There are two requirements for the electrodes:

The choice of electrode materials affect the conductivity of the metal - molecule -metal system (MMM ) system and is, among other things because of this very important. Mostly you used gold because of the large ductility, high stability against oxidation and a strong bond to anchor organic groups. Some experiments show, however, that, for example, Silver can provide stable MMM contacts with higher conductivity values. Platinum and other precious metals such as rhodium or palladium are, due to their relatively high catalytic activity not as good as electrode materials. Other base metals can oxidize strong. The formation of an oxide layer on the surface hinders the electrical investigation. An interesting approach to face the rapid development of carbon-based electronics is the conduct of MCBJ experiments with carbon nanotubes.

Bending mechanism

A piezo actuator has several advantages over mechanical engines with respect to their stability, reliability and associated accuracy. Moreover, the application of mechanical drives is affected by large hysteresis and heat production. Therefore, the piezo - actuators are preferably used.

Pros and Cons

In summary, the following advantages for MCBJ:

• The system is relatively stable and the test results are reproducible.
• Many individual measurements can be performed during a test with a sample, the statistical evaluation easier.
• Distances between the electrodes are set accurately. The distance change in a day is usually in the angstrom range even at room temperature.
• Contact electrodes are less sensitive to external vibration. Furthermore, there are the contacts of the same material and have approximately the same shape, which permits the formation of symmetric linkages.
• Clean contact surface (vacuum environment is not required). Contacts can be cleaned by applying a large voltage again.
• In contrast to STM MCBJ are compatible with possible nanoelectronics components.
• Relatively low cost of experimental setup, sample preparation, measuring execution and maintenance.

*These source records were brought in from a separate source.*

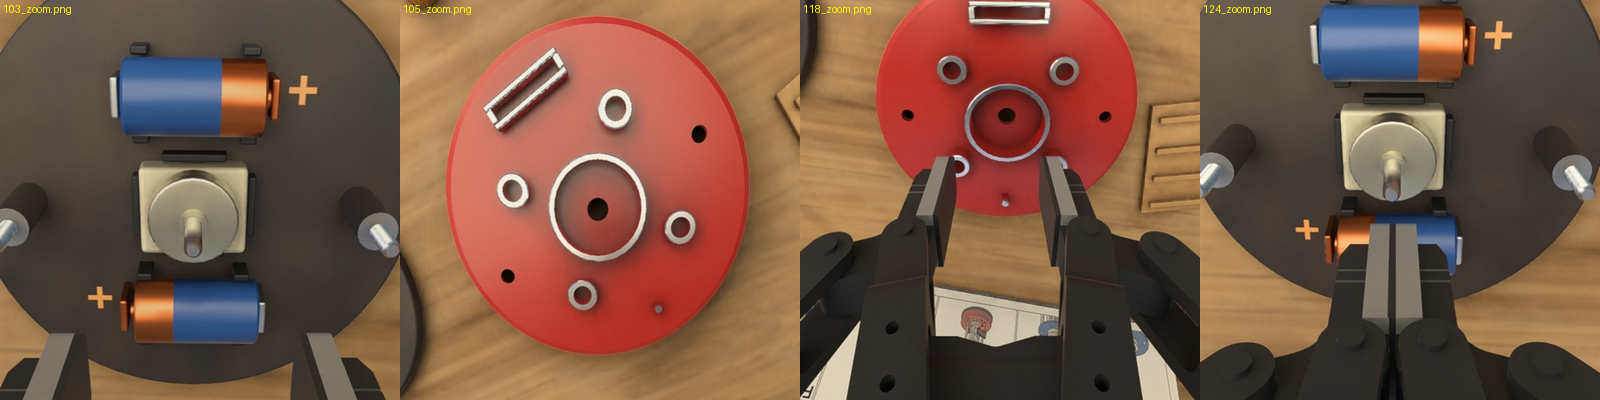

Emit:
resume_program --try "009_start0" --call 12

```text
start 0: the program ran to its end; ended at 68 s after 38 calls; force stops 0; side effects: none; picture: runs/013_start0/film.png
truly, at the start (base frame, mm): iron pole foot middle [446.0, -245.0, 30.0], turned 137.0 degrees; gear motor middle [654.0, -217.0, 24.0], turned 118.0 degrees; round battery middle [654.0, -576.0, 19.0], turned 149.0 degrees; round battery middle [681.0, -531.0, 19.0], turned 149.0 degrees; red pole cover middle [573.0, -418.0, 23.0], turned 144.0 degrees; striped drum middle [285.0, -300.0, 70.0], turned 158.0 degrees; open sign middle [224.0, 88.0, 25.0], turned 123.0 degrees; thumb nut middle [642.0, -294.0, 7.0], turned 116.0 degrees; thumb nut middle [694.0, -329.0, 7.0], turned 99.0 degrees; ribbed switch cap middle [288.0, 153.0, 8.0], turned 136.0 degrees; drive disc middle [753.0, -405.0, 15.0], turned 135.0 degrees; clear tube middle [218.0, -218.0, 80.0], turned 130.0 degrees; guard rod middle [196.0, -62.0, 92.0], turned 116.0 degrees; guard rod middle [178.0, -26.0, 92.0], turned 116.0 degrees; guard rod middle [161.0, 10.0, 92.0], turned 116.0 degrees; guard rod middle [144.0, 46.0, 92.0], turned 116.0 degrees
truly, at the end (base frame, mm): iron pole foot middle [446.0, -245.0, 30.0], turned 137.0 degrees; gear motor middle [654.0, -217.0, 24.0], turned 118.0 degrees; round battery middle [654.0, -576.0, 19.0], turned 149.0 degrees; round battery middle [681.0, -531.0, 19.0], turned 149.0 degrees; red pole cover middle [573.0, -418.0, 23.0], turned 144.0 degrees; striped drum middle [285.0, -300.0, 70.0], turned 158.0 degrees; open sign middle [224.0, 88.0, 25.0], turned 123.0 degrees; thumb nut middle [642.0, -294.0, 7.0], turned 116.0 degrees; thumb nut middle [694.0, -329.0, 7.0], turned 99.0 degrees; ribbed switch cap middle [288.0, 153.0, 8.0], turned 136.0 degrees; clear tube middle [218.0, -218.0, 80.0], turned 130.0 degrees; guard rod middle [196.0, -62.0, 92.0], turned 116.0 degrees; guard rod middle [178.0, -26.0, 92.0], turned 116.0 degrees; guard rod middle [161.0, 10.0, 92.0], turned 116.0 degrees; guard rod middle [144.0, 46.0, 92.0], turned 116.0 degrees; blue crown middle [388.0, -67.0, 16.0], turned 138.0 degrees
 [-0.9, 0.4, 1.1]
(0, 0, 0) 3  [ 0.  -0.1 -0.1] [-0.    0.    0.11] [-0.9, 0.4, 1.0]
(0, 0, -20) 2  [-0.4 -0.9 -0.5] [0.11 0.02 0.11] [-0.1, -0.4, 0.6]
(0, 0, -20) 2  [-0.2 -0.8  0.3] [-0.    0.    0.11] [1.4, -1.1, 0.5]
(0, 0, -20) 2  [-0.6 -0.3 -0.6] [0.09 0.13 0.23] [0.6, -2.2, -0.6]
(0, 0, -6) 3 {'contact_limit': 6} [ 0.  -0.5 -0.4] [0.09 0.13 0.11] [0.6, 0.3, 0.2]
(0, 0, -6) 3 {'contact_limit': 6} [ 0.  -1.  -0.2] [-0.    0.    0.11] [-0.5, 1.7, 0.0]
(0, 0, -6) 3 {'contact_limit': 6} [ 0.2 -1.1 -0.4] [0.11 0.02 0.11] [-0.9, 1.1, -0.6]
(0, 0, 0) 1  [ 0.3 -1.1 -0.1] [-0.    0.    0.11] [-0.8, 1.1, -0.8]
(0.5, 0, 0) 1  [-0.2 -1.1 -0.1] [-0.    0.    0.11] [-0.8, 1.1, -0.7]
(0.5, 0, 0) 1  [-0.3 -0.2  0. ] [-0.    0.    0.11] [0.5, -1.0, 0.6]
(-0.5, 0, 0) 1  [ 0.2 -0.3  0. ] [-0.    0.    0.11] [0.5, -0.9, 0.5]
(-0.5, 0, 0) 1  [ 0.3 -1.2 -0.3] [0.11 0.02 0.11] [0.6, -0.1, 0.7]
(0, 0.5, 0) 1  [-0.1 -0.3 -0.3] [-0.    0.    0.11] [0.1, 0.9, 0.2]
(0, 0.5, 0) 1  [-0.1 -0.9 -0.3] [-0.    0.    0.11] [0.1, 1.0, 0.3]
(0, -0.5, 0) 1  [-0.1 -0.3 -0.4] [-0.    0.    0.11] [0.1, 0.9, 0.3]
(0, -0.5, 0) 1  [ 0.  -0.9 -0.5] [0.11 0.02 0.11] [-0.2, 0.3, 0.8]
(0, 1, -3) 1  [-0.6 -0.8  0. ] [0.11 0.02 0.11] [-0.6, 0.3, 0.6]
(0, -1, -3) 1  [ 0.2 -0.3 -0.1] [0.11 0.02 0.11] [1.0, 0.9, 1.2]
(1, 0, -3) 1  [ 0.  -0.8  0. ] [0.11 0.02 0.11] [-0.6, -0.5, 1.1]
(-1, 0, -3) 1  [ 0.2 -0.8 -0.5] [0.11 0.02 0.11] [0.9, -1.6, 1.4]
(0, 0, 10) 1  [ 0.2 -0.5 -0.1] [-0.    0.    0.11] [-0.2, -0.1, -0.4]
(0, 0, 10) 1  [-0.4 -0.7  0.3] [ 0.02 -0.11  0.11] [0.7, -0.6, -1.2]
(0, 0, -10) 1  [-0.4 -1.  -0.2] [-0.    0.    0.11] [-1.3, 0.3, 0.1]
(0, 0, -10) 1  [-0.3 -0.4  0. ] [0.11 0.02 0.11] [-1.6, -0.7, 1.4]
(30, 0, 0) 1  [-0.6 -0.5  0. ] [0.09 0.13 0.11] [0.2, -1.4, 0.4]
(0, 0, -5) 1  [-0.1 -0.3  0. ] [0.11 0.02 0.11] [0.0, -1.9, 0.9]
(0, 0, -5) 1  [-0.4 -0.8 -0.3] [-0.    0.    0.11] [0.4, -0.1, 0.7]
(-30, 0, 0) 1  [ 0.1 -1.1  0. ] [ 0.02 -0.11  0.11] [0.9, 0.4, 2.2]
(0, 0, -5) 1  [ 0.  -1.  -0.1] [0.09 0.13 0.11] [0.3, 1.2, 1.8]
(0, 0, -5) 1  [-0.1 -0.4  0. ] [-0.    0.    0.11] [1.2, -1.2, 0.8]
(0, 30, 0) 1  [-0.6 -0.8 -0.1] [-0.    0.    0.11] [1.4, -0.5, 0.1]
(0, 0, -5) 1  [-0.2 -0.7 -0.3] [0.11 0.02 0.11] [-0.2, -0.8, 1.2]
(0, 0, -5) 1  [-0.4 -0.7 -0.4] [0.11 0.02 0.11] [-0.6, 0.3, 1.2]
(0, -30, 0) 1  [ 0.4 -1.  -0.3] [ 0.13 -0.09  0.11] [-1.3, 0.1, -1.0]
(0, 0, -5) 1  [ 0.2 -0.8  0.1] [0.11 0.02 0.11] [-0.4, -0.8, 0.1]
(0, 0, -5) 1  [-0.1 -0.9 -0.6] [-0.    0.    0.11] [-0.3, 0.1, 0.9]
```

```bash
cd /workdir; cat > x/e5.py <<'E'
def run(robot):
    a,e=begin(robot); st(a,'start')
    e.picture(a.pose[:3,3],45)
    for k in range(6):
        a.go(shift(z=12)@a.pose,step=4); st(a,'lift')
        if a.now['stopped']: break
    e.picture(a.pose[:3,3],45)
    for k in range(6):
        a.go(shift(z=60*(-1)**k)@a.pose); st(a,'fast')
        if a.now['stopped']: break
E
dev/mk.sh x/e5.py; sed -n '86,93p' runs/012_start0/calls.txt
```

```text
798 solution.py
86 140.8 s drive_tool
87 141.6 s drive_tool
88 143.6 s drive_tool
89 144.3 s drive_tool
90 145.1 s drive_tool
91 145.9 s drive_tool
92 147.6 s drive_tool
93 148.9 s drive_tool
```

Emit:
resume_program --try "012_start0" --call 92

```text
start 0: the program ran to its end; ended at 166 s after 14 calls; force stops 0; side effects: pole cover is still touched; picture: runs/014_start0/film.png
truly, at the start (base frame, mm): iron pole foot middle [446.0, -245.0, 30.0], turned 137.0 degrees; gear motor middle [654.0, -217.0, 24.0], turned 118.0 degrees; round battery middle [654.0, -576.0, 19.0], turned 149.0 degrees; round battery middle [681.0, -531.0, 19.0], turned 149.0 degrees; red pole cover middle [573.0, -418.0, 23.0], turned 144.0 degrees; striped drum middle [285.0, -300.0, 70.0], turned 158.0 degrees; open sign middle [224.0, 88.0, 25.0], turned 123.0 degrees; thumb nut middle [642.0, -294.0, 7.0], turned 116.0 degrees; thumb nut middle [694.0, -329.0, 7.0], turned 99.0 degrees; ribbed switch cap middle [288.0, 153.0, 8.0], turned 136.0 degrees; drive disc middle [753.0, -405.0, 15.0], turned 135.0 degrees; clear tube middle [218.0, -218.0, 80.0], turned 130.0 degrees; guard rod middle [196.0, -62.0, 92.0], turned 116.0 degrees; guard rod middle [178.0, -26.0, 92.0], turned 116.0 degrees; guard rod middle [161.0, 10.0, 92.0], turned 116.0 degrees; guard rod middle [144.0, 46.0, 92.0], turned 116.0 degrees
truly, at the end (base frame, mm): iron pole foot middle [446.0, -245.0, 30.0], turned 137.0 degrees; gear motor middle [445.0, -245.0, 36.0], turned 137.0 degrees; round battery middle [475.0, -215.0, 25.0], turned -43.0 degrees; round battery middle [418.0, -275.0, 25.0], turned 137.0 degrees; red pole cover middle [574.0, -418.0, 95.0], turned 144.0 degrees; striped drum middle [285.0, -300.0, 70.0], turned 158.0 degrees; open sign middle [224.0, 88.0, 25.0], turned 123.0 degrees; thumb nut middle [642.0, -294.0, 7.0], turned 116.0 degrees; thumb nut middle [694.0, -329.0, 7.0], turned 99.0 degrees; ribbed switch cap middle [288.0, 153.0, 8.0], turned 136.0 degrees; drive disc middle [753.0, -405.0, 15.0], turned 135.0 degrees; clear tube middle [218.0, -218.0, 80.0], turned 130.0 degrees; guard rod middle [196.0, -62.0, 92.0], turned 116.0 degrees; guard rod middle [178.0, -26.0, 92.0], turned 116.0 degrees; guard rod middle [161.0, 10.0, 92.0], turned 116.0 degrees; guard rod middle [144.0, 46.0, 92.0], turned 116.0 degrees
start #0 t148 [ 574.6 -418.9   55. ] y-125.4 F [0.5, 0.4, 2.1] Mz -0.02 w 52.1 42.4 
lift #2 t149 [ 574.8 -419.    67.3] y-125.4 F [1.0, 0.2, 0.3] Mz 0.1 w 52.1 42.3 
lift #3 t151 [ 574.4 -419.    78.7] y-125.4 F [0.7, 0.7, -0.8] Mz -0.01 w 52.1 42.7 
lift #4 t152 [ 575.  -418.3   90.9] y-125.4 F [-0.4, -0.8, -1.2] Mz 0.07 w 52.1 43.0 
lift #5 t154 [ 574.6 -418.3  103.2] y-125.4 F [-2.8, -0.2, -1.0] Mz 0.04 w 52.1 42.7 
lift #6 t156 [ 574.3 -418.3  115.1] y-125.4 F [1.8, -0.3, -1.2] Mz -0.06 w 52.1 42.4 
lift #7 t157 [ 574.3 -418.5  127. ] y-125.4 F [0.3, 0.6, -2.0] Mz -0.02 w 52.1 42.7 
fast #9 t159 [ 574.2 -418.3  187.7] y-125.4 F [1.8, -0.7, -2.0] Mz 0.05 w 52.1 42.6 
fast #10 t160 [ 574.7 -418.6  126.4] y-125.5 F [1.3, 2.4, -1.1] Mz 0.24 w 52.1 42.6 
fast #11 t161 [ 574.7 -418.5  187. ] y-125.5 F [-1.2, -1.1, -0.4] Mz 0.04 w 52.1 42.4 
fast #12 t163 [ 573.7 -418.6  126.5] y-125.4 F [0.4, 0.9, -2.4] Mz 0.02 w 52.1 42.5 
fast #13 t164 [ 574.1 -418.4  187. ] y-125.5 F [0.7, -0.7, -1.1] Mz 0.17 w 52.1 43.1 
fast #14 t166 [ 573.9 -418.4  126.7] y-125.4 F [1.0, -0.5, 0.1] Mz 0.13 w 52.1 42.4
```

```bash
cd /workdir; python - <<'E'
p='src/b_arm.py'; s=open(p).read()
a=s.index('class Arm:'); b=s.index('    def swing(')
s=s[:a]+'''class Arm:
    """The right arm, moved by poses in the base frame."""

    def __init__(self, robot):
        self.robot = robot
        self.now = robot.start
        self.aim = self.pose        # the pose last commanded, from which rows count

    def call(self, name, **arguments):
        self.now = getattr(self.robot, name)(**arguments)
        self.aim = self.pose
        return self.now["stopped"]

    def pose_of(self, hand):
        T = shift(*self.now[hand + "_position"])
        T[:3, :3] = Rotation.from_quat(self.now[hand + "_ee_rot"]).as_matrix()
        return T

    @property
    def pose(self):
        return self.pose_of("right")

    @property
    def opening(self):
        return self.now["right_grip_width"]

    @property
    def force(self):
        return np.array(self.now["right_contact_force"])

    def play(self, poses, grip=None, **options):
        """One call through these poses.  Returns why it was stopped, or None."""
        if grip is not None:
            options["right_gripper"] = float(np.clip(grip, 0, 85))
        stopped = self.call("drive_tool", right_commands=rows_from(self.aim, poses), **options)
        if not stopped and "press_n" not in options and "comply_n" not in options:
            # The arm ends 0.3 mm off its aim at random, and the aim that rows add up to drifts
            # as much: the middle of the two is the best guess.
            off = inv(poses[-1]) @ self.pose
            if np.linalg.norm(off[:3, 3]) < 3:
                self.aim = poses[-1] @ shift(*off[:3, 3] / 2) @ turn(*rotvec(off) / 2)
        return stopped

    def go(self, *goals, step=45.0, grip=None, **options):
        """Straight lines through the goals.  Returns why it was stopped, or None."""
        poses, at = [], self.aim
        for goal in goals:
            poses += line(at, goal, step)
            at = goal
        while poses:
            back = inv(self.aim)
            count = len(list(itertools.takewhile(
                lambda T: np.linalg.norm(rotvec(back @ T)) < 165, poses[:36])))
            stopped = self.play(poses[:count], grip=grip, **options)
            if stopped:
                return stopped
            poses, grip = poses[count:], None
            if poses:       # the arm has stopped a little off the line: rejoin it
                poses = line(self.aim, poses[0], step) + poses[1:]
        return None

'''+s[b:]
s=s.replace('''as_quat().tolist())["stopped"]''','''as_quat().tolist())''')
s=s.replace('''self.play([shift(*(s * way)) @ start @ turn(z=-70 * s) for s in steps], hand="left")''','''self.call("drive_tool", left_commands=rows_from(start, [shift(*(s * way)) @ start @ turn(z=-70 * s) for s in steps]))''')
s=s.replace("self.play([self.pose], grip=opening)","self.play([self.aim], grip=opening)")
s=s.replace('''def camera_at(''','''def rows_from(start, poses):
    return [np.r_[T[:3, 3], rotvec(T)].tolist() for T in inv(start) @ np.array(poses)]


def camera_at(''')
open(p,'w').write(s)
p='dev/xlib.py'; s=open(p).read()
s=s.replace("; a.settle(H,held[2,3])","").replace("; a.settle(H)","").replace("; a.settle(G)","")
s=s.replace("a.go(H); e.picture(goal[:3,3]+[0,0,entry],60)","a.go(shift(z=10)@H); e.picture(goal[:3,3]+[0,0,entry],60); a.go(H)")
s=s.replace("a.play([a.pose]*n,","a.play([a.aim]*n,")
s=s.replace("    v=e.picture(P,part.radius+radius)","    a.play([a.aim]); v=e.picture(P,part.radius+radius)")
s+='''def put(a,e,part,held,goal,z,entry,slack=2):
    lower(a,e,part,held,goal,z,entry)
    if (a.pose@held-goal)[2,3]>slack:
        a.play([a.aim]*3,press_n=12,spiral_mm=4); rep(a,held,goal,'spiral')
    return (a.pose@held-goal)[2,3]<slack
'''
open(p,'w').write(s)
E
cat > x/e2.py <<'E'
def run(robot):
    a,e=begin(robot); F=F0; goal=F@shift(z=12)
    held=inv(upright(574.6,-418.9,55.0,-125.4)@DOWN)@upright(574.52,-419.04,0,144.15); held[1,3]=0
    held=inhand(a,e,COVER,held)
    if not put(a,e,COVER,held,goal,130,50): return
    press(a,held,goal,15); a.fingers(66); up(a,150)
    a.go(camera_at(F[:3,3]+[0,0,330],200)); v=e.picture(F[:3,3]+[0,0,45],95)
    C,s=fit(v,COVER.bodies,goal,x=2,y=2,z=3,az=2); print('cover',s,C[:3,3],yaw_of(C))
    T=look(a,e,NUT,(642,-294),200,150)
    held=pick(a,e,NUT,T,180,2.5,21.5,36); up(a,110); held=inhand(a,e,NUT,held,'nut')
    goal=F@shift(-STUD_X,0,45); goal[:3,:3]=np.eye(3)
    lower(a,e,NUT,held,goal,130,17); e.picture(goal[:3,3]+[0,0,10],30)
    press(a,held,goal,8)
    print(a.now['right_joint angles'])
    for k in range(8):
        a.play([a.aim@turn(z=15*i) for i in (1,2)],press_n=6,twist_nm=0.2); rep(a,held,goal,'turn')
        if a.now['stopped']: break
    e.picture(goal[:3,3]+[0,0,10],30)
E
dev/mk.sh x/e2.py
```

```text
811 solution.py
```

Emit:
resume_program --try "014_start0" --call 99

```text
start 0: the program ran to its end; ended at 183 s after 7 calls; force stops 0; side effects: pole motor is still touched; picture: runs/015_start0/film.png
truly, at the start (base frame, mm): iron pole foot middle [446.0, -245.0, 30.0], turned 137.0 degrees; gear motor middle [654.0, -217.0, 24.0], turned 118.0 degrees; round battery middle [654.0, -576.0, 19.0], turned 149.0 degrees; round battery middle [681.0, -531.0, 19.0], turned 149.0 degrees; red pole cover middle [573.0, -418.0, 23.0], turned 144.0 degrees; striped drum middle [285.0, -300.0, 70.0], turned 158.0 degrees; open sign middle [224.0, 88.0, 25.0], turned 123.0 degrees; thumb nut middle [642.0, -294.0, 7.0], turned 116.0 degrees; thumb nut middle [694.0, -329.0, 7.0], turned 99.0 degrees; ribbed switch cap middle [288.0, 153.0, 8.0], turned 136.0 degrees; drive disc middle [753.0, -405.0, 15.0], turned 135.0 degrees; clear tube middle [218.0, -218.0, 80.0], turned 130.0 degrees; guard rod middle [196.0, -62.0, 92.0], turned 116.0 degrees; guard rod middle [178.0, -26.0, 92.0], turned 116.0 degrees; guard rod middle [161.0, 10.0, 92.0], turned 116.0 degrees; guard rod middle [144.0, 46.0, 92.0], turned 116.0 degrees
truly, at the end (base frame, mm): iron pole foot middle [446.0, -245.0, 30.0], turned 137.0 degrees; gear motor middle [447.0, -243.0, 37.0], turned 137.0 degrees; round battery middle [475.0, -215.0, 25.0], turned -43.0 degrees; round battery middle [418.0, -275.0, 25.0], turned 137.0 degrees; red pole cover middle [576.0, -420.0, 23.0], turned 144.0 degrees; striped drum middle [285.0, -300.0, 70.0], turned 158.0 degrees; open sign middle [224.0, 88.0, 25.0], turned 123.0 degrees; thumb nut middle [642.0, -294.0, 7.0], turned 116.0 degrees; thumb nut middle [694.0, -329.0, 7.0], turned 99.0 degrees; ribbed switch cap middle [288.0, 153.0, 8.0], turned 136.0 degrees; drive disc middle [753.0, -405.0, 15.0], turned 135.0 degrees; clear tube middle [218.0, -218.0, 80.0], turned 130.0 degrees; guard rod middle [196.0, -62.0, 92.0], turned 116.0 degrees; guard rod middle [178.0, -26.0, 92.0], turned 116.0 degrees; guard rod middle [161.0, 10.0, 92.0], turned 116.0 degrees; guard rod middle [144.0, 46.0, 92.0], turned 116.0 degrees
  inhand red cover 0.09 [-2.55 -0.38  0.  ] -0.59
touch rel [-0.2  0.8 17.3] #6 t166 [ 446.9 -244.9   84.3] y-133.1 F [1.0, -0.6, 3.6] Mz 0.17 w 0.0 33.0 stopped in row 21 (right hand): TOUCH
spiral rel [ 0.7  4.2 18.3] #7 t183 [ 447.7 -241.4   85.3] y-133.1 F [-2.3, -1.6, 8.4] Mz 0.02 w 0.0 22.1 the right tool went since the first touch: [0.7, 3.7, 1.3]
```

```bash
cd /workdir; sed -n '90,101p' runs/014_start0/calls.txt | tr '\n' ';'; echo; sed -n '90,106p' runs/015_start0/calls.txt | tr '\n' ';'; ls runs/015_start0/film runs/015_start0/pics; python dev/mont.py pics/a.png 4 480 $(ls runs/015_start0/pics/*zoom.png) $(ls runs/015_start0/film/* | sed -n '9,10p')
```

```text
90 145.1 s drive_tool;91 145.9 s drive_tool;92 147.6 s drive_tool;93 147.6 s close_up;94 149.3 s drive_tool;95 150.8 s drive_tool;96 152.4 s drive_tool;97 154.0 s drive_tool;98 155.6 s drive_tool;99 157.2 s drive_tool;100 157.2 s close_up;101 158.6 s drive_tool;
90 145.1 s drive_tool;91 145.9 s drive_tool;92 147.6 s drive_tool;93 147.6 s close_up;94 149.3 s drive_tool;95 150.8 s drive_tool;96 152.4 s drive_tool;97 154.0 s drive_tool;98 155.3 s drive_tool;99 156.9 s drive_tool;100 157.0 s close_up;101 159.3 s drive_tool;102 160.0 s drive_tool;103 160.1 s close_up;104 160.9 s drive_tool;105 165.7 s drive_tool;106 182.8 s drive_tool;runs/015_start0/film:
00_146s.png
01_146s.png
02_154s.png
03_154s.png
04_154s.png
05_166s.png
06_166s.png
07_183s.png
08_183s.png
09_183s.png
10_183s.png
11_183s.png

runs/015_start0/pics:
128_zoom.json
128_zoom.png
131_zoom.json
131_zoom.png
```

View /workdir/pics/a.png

MCBJ also has some disadvantages:

• Little control over the exact molecular bonding of the electrodes and electrode configuration and molecular arrangement on the atomic scale.
• Investigation of long and (or) poor conducting molecules is difficult, there have been no test results reported for more than 5 nm with molecules.
• Investigation of molecules in solutions is problematic.
• Large dependence of the conductivity of the binding site leads to poor comparability of test results and discrepancies between theory and experiment.
• For the analysis of a large number of measurement results is required to be processed by means of lengthy statistical analysis.
• Both electrodes are usually made of the same material, the choice of electrode materials is limited.
• An elaborate production of lithographic structures is usually required.
• The Abstandskalibration for electrodes is complicated and error prone.
• The measuring method is very slow compared to STM.